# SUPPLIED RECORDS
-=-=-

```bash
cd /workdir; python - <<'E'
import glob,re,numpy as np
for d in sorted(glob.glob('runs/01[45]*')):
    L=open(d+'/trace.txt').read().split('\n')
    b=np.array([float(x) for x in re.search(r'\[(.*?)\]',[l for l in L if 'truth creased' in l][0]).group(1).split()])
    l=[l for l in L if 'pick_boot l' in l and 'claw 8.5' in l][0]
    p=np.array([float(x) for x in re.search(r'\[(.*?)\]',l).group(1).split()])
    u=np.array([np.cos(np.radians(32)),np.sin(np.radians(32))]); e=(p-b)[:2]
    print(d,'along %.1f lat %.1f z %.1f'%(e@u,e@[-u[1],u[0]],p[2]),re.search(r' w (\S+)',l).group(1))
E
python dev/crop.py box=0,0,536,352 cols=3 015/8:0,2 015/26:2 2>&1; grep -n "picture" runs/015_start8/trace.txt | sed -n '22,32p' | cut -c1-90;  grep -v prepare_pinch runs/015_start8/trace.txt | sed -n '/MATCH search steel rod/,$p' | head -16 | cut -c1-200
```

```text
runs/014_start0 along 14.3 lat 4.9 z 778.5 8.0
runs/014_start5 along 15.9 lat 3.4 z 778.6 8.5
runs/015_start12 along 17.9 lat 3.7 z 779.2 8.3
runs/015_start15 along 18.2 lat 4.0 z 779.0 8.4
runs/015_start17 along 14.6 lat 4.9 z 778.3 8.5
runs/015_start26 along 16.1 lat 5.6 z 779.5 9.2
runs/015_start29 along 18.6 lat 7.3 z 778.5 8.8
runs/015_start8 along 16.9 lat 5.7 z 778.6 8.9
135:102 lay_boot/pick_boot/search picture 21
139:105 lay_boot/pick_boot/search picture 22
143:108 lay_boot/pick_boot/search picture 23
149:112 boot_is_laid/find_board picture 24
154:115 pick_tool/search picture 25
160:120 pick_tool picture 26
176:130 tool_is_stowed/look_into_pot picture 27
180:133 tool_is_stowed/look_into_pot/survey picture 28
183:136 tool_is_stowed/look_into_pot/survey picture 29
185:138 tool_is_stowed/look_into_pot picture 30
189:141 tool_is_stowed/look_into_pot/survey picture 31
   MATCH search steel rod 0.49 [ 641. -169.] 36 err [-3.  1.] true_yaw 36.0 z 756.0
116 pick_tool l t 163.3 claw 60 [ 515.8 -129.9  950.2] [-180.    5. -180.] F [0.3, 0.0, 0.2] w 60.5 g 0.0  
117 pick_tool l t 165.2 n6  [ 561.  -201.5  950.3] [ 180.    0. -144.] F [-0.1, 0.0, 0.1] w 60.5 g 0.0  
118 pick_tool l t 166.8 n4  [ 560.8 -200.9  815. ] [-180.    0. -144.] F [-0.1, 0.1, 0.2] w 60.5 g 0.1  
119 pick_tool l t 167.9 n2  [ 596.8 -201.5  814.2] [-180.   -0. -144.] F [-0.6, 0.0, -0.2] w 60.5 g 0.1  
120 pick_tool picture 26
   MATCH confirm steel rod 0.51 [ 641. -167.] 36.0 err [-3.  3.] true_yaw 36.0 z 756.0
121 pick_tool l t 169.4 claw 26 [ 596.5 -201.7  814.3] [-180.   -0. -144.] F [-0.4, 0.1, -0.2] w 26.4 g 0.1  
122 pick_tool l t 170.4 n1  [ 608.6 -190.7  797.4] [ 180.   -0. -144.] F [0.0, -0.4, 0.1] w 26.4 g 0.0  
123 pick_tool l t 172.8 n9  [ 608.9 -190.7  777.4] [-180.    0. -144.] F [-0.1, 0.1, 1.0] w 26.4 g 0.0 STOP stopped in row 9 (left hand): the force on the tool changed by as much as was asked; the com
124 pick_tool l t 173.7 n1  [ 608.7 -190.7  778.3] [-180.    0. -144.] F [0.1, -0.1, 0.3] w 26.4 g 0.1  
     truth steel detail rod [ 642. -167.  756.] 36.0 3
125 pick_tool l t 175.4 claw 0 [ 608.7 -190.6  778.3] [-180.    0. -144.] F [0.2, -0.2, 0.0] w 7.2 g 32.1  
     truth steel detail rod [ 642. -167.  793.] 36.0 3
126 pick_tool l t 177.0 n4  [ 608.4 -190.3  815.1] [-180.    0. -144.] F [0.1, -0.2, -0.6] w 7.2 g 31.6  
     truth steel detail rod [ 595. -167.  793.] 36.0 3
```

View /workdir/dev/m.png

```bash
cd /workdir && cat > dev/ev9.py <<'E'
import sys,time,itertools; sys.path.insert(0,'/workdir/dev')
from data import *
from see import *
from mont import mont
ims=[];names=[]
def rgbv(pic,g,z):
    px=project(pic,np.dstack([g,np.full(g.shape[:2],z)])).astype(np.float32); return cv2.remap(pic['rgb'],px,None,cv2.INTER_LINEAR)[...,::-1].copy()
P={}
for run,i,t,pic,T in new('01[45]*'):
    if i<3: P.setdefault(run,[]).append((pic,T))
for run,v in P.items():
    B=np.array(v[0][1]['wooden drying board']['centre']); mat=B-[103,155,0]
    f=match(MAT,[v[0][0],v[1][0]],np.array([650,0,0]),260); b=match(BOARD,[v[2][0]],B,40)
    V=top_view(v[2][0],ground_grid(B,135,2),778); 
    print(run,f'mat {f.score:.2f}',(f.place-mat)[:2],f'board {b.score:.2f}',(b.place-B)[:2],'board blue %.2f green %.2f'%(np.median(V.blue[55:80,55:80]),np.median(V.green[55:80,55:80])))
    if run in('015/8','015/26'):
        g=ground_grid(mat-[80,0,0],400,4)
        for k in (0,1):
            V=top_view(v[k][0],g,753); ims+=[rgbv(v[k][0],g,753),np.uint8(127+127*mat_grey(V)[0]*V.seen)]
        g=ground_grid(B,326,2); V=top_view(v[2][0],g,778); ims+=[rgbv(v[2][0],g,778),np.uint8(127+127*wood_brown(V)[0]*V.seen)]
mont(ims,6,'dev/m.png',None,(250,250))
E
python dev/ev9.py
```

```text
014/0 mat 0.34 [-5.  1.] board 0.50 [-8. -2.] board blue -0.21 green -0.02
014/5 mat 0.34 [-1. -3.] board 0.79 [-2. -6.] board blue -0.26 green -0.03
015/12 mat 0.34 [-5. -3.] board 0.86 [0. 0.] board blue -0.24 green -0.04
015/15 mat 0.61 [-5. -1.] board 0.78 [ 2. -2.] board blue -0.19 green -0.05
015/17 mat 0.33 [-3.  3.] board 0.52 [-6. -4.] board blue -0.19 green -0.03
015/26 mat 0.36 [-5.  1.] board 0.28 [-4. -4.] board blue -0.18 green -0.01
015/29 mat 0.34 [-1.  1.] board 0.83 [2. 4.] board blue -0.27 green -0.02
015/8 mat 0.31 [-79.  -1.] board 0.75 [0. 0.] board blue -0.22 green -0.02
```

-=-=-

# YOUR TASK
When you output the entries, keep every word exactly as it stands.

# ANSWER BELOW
```bash
cd /workdir; python - <<'E'
import glob,re,numpy as np
for d in sorted(glob.glob('runs/01[45]*')):
    L=open(d+'/trace.txt').read().split('\n')
    b=np.array([float(x) for x in re.search(r'\[(.*?)\]',[l for l in L if 'truth creased' in l][0]).group(1).split()])
    l=[l for l in L if 'pick_boot l' in l and 'claw 8.5' in l][0]
    p=np.array([float(x) for x in re.search(r'\[(.*?)\]',l).group(1).split()])
    u=np.array([np.cos(np.radians(32)),np.sin(np.radians(32))]); e=(p-b)[:2]
    print(d,'along %.1f lat %.1f z %.1f'%(e@u,e@[-u[1],u[0]],p[2]),re.search(r' w (\S+)',l).group(1))
E
python dev/crop.py box=0,0,536,352 cols=3 015/8:0,2 015/26:2 2>&1; grep -n "picture" runs/015_start8/trace.txt | sed -n '22,32p' | cut -c1-90;  grep -v prepare_pinch runs/015_start8/trace.txt | sed -n '/MATCH search steel rod/,$p' | head -16 | cut -c1-200
```

```text
runs/014_start0 along 14.3 lat 4.9 z 778.5 8.0
runs/014_start5 along 15.9 lat 3.4 z 778.6 8.5
runs/015_start12 along 17.9 lat 3.7 z 779.2 8.3
runs/015_start15 along 18.2 lat 4.0 z 779.0 8.4
runs/015_start17 along 14.6 lat 4.9 z 778.3 8.5
runs/015_start26 along 16.1 lat 5.6 z 779.5 9.2
runs/015_start29 along 18.6 lat 7.3 z 778.5 8.8
runs/015_start8 along 16.9 lat 5.7 z 778.6 8.9
135:102 lay_boot/pick_boot/search picture 21
139:105 lay_boot/pick_boot/search picture 22
143:108 lay_boot/pick_boot/search picture 23
149:112 boot_is_laid/find_board picture 24
154:115 pick_tool/search picture 25
160:120 pick_tool picture 26
176:130 tool_is_stowed/look_into_pot picture 27
180:133 tool_is_stowed/look_into_pot/survey picture 28
183:136 tool_is_stowed/look_into_pot/survey picture 29
185:138 tool_is_stowed/look_into_pot picture 30
189:141 tool_is_stowed/look_into_pot/survey picture 31
   MATCH search steel rod 0.49 [ 641. -169.] 36 err [-3.  1.] true_yaw 36.0 z 756.0
116 pick_tool l t 163.3 claw 60 [ 515.8 -129.9  950.2] [-180.    5. -180.] F [0.3, 0.0, 0.2] w 60.5 g 0.0  
117 pick_tool l t 165.2 n6  [ 561.  -201.5  950.3] [ 180.    0. -144.] F [-0.1, 0.0, 0.1] w 60.5 g 0.0  
118 pick_tool l t 166.8 n4  [ 560.8 -200.9  815. ] [-180.    0. -144.] F [-0.1, 0.1, 0.2] w 60.5 g 0.1  
119 pick_tool l t 167.9 n2  [ 596.8 -201.5  814.2] [-180.   -0. -144.] F [-0.6, 0.0, -0.2] w 60.5 g 0.1  
120 pick_tool picture 26
   MATCH confirm steel rod 0.51 [ 641. -167.] 36.0 err [-3.  3.] true_yaw 36.0 z 756.0
121 pick_tool l t 169.4 claw 26 [ 596.5 -201.7  814.3] [-180.   -0. -144.] F [-0.4, 0.1, -0.2] w 26.4 g 0.1  
122 pick_tool l t 170.4 n1  [ 608.6 -190.7  797.4] [ 180.   -0. -144.] F [0.0, -0.4, 0.1] w 26.4 g 0.0  
123 pick_tool l t 172.8 n9  [ 608.9 -190.7  777.4] [-180.    0. -144.] F [-0.1, 0.1, 1.0] w 26.4 g 0.0 STOP stopped in row 9 (left hand): the force on the tool changed by as much as was asked; the com
124 pick_tool l t 173.7 n1  [ 608.7 -190.7  778.3] [-180.    0. -144.] F [0.1, -0.1, 0.3] w 26.4 g 0.1  
     truth steel detail rod [ 642. -167.  756.] 36.0 3
125 pick_tool l t 175.4 claw 0 [ 608.7 -190.6  778.3] [-180.    0. -144.] F [0.2, -0.2, 0.0] w 7.2 g 32.1  
     truth steel detail rod [ 642. -167.  793.] 36.0 3
126 pick_tool l t 177.0 n4  [ 608.4 -190.3  815.1] [-180.    0. -144.] F [0.1, -0.2, -0.6] w 7.2 g 31.6  
     truth steel detail rod [ 595. -167.  793.] 36.0 3
```

View /workdir/dev/m.png

```bash
cd /workdir && cat > dev/ev9.py <<'E'
import sys,time,itertools; sys.path.insert(0,'/workdir/dev')
from data import *
from see import *
from mont import mont
ims=[];names=[]
def rgbv(pic,g,z):
    px=project(pic,np.dstack([g,np.full(g.shape[:2],z)])).astype(np.float32); return cv2.remap(pic['rgb'],px,None,cv2.INTER_LINEAR)[...,::-1].copy()
P={}
for run,i,t,pic,T in new('01[45]*'):
    if i<3: P.setdefault(run,[]).append((pic,T))
for run,v in P.items():
    B=np.array(v[0][1]['wooden drying board']['centre']); mat=B-[103,155,0]
    f=match(MAT,[v[0][0],v[1][0]],np.array([650,0,0]),260); b=match(BOARD,[v[2][0]],B,40)
    V=top_view(v[2][0],ground_grid(B,135,2),778); 
    print(run,f'mat {f.score:.2f}',(f.place-mat)[:2],f'board {b.score:.2f}',(b.place-B)[:2],'board blue %.2f green %.2f'%(np.median(V.blue[55:80,55:80]),np.median(V.green[55:80,55:80])))
    if run in('015/8','015/26'):
        g=ground_grid(mat-[80,0,0],400,4)
        for k in (0,1):
            V=top_view(v[k][0],g,753); ims+=[rgbv(v[k][0],g,753),np.uint8(127+127*mat_grey(V)[0]*V.seen)]
        g=ground_grid(B,326,2); V=top_view(v[2][0],g,778); ims+=[rgbv(v[2][0],g,778),np.uint8(127+127*wood_brown(V)[0]*V.seen)]
mont(ims,6,'dev/m.png',None,(250,250))
E
python dev/ev9.py
```

```text
014/0 mat 0.34 [-5.  1.] board 0.50 [-8. -2.] board blue -0.21 green -0.02
014/5 mat 0.34 [-1. -3.] board 0.79 [-2. -6.] board blue -0.26 green -0.03
015/12 mat 0.34 [-5. -3.] board 0.86 [0. 0.] board blue -0.24 green -0.04
015/15 mat 0.61 [-5. -1.] board 0.78 [ 2. -2.] board blue -0.19 green -0.05
015/17 mat 0.33 [-3.  3.] board 0.52 [-6. -4.] board blue -0.19 green -0.03
015/26 mat 0.36 [-5.  1.] board 0.28 [-4. -4.] board blue -0.18 green -0.01
015/29 mat 0.34 [-1.  1.] board 0.83 [2. 4.] board blue -0.27 green -0.02
015/8 mat 0.31 [-79.  -1.] board 0.75 [0. 0.] board blue -0.22 green -0.02
```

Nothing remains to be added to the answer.